Кто-то похвалил Берлин.
– Помилуйте! – вступился Шульц. – Ну что там за Берлин! воробью летом напиться негде; а ведь у нас, ведь это я, ей-богу, не знаю – ведь это Венеция!
– Да и лед в мае плавает, – подсказал Истомин.
Шульц рассмеялся и ударил Истомина товарищески по плечу.
В это время кто-то заговорил о театрах; какие театры в Берлине и в Вене; вспомнили о Янаушек и о Газе.
– Что ж Газе! Ну, что ж такое Газе! – восклицал с кислою миною Фридрих Фридрихович поклонникам немецкого Гаррика. – Видел-с я и Газе и Дависона, а уж я не говорю об этом черте, об Ольридже… но… но, я спрашиваю вас… ну что же это такое? Конечно, там в Отелло он хорош, ну ни слова – хорош; но ведь это… ведь это все-таки не то же, например, что наш Василий Васильевич, который везде и во всем артист.
На лицах немцев выразилось общее недоумение и даже перепуг.
Один недоумевающий немец, остолбеневший с куском говядины во рту, торопливо пропустил глоток вина и спросил:
– Это какой Василь Васичь?
– Да Самойлов-с.
– А-га, Самойлов! – произносил недоумевающий немец, точно проглатывал в несколько приемов большую маринованную устрицу.
– Да-с, да, Самойлов! Что может сравниться, я говорю, когда он произносит это, знаете: «О, защитите нас, святые силы неба!» О, я вам скажу, это не шутка-с!
– Очень хорошо, – соглашался недоумевающий немец, проглатывая вторую устрицу.
– Ну, зато уж опера русская! – заводила, покачивая головою, булочница Шперлинг.

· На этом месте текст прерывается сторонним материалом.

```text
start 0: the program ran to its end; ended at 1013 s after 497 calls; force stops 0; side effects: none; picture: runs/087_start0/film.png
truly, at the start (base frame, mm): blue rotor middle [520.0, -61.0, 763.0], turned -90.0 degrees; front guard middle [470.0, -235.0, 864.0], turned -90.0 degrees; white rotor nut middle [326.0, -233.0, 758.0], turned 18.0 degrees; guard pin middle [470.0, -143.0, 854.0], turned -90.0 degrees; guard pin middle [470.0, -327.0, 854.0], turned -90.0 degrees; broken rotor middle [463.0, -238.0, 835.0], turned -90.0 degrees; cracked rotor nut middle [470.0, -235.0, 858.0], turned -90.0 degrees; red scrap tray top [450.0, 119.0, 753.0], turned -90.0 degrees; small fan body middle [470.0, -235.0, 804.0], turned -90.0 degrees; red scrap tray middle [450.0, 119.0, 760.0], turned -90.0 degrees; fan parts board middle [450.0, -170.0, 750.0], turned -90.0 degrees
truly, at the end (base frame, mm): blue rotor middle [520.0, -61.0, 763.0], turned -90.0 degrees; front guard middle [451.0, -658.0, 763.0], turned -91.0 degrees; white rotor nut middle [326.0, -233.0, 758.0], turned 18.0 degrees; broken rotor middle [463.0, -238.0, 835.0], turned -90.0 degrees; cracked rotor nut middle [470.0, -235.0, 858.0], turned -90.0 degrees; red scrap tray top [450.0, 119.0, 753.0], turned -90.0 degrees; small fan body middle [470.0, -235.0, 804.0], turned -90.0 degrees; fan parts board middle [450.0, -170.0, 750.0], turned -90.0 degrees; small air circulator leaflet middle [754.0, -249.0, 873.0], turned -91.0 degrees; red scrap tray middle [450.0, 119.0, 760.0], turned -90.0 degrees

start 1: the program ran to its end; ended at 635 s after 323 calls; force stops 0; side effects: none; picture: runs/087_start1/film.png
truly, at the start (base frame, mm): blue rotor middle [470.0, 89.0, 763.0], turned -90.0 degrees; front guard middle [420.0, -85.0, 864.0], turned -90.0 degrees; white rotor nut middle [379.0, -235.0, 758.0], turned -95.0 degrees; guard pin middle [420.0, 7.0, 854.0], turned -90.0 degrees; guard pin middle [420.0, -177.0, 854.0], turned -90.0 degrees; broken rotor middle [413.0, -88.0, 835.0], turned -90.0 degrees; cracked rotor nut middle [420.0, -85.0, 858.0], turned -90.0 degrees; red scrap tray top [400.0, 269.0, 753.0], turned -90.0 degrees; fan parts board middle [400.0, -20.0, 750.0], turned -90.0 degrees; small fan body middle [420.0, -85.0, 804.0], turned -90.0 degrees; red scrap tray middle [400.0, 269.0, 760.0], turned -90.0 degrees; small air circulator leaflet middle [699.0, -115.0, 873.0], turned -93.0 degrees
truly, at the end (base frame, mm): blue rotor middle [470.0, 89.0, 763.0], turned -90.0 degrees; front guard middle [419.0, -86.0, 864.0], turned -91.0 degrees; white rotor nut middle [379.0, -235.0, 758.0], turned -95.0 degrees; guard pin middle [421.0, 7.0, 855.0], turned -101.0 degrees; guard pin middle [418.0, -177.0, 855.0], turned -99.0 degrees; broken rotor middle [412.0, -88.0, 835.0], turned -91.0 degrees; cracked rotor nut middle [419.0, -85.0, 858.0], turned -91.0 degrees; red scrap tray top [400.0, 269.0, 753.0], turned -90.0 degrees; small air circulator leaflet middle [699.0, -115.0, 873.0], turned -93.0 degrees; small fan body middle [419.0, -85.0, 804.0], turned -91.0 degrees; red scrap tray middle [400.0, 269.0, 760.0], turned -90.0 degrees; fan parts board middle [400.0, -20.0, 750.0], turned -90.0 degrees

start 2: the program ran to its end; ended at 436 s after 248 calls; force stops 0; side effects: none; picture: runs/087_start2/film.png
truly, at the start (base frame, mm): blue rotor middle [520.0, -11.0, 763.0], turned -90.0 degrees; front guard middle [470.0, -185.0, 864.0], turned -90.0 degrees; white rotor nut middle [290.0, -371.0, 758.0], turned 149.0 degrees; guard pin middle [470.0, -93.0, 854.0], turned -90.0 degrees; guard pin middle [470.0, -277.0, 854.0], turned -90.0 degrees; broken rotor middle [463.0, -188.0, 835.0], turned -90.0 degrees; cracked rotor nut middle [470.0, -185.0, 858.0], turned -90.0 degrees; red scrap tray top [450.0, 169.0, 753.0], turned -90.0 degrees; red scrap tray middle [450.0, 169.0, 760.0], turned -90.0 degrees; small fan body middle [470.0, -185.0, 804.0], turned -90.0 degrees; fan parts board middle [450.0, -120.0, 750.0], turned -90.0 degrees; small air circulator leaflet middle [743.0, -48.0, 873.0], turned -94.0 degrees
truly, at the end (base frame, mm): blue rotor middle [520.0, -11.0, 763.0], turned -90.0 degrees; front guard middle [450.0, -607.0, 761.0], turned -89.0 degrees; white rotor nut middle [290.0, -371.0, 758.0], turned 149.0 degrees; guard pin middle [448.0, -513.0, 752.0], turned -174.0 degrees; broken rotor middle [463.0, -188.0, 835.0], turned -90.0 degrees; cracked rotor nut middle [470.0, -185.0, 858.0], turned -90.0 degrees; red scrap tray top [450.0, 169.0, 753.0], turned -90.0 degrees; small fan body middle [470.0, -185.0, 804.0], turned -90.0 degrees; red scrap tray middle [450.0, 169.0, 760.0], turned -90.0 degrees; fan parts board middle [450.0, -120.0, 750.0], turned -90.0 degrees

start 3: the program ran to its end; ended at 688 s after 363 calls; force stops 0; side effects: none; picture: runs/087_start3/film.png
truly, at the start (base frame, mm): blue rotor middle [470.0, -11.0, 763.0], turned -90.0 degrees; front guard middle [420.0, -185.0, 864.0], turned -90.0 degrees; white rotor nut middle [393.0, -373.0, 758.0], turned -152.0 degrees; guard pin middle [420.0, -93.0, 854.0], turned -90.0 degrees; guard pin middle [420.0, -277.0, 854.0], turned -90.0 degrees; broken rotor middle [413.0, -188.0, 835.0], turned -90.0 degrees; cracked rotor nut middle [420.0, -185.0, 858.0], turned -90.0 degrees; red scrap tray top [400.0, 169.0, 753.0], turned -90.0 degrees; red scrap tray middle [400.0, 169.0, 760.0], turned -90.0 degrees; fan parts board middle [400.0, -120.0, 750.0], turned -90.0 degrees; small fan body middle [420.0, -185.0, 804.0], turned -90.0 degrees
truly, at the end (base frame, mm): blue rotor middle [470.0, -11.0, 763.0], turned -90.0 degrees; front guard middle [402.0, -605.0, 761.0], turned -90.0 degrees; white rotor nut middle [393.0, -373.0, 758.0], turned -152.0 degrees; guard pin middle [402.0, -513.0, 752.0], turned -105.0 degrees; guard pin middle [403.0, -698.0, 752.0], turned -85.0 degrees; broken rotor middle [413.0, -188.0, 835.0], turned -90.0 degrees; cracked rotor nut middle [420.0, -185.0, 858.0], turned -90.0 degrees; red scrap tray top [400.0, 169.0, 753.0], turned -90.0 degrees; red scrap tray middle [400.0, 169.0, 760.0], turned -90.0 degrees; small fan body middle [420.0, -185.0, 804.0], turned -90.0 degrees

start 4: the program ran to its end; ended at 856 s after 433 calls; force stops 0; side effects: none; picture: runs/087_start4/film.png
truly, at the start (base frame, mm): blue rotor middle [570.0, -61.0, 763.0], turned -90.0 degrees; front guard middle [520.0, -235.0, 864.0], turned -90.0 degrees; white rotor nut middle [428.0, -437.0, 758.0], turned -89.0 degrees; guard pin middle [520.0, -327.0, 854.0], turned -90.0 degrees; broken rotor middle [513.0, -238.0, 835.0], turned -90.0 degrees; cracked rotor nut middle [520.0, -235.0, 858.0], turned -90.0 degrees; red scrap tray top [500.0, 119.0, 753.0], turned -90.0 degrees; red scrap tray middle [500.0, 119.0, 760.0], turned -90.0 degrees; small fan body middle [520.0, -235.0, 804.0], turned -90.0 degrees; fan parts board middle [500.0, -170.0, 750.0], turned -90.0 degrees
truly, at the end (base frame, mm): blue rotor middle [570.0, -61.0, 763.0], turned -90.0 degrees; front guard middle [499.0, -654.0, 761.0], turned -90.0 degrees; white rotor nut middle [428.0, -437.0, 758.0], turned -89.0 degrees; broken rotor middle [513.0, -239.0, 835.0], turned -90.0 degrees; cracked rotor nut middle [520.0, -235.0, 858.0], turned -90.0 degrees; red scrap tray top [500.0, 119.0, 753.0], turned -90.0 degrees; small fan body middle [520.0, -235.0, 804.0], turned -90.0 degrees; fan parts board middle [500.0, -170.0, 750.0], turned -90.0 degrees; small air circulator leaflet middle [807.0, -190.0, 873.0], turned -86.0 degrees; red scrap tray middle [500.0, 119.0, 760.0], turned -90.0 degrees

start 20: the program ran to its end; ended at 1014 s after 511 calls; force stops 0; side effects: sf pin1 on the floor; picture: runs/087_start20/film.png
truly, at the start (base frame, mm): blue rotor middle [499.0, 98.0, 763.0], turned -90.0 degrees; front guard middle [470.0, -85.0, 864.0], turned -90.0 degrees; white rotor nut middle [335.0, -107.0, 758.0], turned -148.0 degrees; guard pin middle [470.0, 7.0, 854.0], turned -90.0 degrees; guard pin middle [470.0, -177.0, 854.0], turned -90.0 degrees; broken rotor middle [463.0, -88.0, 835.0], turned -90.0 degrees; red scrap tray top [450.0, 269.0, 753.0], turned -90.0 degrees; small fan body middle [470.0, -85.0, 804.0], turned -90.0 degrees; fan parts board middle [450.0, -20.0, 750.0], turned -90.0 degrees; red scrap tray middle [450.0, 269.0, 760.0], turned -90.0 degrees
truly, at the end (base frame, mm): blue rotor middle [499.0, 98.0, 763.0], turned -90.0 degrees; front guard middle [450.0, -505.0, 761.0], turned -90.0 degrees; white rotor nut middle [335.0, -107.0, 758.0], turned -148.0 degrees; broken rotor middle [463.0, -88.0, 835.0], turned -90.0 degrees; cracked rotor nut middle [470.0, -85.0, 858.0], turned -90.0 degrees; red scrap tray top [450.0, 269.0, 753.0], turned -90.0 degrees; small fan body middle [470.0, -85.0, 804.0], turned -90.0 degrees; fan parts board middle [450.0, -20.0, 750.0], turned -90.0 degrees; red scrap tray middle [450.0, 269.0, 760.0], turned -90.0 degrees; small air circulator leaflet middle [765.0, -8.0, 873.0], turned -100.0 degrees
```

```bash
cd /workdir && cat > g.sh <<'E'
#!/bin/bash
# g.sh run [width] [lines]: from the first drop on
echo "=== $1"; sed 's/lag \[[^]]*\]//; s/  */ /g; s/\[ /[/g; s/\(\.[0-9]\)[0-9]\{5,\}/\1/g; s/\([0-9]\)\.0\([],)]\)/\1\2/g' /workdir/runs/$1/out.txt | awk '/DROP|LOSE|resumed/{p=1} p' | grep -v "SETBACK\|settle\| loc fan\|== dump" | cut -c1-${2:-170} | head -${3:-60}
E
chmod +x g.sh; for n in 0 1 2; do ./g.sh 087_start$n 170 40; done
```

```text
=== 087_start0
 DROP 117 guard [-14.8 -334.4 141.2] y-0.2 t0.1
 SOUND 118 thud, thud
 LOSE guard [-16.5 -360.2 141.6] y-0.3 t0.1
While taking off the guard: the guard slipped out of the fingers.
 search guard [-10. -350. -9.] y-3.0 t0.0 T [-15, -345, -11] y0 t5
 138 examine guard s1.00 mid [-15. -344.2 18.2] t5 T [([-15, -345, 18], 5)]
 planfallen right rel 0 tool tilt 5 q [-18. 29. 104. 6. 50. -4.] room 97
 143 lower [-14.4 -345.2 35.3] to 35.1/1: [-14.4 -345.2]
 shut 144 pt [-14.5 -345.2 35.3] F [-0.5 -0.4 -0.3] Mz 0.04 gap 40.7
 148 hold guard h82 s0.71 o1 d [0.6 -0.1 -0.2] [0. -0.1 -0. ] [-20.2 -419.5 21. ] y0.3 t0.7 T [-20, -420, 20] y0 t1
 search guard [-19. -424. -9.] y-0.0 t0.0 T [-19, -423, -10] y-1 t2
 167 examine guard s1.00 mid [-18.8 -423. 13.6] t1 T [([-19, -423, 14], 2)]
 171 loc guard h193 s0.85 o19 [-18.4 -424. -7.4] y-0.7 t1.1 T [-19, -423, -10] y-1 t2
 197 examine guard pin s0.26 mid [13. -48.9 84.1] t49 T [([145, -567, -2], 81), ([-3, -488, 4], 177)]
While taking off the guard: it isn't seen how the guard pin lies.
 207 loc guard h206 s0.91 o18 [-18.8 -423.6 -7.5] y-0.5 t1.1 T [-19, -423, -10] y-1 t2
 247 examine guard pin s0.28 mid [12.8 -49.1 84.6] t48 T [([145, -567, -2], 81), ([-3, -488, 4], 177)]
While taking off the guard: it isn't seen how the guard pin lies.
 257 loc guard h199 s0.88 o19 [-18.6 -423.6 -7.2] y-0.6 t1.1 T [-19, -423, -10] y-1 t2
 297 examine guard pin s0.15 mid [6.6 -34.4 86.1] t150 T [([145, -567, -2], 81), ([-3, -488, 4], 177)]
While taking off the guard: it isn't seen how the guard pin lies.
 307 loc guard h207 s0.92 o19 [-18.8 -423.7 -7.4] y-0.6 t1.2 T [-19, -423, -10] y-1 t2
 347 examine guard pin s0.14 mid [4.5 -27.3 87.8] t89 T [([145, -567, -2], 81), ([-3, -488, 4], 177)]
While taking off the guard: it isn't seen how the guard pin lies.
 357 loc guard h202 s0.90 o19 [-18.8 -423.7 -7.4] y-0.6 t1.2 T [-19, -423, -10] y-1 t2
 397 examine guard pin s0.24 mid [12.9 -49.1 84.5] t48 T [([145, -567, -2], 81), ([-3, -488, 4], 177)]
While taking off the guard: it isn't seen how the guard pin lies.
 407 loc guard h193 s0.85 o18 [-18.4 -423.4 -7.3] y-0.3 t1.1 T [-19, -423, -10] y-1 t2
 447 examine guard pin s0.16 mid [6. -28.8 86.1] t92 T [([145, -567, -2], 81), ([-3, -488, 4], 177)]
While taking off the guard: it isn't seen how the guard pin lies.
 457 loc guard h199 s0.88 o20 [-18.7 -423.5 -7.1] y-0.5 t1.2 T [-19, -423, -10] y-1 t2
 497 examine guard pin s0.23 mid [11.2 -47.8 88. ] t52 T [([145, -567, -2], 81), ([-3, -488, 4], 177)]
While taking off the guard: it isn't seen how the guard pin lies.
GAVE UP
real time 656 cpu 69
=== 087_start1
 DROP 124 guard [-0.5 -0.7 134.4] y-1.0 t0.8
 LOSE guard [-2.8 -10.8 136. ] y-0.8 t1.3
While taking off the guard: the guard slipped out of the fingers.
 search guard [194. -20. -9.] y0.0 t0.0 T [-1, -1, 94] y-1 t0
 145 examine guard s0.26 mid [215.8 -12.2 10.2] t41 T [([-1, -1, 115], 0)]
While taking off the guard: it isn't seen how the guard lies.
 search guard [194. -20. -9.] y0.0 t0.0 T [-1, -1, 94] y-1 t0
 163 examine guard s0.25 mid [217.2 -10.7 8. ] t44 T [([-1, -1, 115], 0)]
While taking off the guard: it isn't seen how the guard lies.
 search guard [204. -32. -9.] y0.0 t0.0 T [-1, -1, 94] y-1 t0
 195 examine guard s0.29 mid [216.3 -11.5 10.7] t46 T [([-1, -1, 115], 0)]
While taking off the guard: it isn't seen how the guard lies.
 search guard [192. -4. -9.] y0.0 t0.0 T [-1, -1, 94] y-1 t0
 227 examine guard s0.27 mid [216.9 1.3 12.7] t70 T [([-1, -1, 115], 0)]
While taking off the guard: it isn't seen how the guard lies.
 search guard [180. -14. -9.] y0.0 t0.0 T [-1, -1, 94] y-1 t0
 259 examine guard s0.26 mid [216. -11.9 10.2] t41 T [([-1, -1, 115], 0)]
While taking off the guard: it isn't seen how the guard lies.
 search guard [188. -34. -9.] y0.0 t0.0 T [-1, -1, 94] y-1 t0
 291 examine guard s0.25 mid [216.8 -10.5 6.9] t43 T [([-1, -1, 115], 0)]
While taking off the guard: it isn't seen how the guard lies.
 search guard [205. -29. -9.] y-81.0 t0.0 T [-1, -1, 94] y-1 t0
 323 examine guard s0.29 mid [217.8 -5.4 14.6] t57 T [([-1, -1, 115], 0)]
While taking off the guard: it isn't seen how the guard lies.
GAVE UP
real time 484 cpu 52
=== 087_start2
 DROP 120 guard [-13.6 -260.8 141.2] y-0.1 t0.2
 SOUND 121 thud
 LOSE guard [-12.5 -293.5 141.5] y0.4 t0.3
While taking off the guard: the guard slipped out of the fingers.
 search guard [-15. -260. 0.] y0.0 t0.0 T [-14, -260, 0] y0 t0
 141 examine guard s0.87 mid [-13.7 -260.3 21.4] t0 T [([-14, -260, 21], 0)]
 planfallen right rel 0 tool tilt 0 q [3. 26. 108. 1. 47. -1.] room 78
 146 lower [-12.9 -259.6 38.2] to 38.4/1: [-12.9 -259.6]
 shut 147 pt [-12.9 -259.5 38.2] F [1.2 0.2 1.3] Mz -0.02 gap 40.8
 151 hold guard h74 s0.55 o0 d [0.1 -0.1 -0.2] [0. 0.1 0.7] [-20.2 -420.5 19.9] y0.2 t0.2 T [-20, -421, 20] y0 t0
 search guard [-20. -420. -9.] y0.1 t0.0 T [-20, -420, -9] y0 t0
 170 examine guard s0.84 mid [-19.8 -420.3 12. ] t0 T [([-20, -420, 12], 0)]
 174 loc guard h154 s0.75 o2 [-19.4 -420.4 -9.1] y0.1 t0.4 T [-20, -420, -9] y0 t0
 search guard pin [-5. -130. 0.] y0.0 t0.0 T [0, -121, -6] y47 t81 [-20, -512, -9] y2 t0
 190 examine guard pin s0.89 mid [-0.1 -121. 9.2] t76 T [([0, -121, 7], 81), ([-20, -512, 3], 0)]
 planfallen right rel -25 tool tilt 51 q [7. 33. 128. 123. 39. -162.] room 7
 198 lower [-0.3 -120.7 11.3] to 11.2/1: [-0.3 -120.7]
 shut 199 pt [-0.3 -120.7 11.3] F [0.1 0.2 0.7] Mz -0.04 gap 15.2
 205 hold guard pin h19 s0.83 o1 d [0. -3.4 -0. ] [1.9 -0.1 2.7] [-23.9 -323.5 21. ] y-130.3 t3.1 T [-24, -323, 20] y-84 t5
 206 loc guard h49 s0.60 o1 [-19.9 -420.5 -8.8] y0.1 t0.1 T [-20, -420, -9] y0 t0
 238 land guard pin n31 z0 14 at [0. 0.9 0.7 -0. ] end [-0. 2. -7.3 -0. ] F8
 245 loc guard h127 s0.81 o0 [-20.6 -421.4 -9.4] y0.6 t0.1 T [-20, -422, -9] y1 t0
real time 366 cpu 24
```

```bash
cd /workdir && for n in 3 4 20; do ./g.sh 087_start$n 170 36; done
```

– Да, опера того… нехороша была, не теперь-с, а была!– отвечал с соболезнованием Фридрих Фридрихович, – но певцы хорошие все-таки всегда были. Итальянцы там, конечно, итальянцами; но да-с, а я ведь за всех этих итальянцев не отдам вам нашего русского Осипа Афанасьевича. Да-ас! не отдам! Осипа Афанасьевича не отдам!
– Кто это Осип Афанасьевич? – осведомлялся опять недоумевающий немец.
– Осип Афанасьевич! А вы такой башибузук, что не знаете, кто такой Осип Афанасьевич! Откуда вы приехали?
– Что ж такое… я ведь, кажется… ничего… – бормотал, испугавшись, немец.
– Ничего! Нет, я вас спрашиваю: откуда вы к нам в Петербург приехали?
Немец встревожился и даже перестал жевать. Меняясь в лице, он произнес:
– Да, да, да; конешно, конешно… ich weiss schon…[25] это высочайше…
– Перестаньте, пожалуйста, бог знает что говорить, это высочайший бас! понимаете вы: это Петров, бас! Осип Афанасьевич – наш Петров! – разъяснил ему более снисходительно Фридрих Фридрихович. – Певец Петров, понимаете: певец, певец!
– Петттроф, певец, – улыбался, блаженно успокоившись, немец.
– Да-с; это бархат, это бархат! Знаете, как у него это!
Друзья! там-там-там-там-та-ра-ри,
Друзья! том-том-та-ра-ра-ра,
Трам-там-там-там-там-та-ра-ри,
Тром-том-том-та-ра-ра-ра!
Фридрих Фридрихович напел кусочек из известной в репертуаре Петрова партии Бертрама – и взглянул исподлобья на Истомина: тот все супился и молчал. С каждым лестным отзывом Фридриха Фридриховича, с каждой его похвалой русской талантливости лицо художника подергивалось и становилось нетерпеливее. Но этой войны Истомина с Шульцем не замечал никто, кроме Иды Ивановны, глаза которой немножко смеялись, глядя на зятя, да еще кроме Мани, все лицо которой выражало тихую досаду.
Гости поотошли в сторону от своих обыкновенных тем и говорили о музыке или собственно бог знает о чем говорили.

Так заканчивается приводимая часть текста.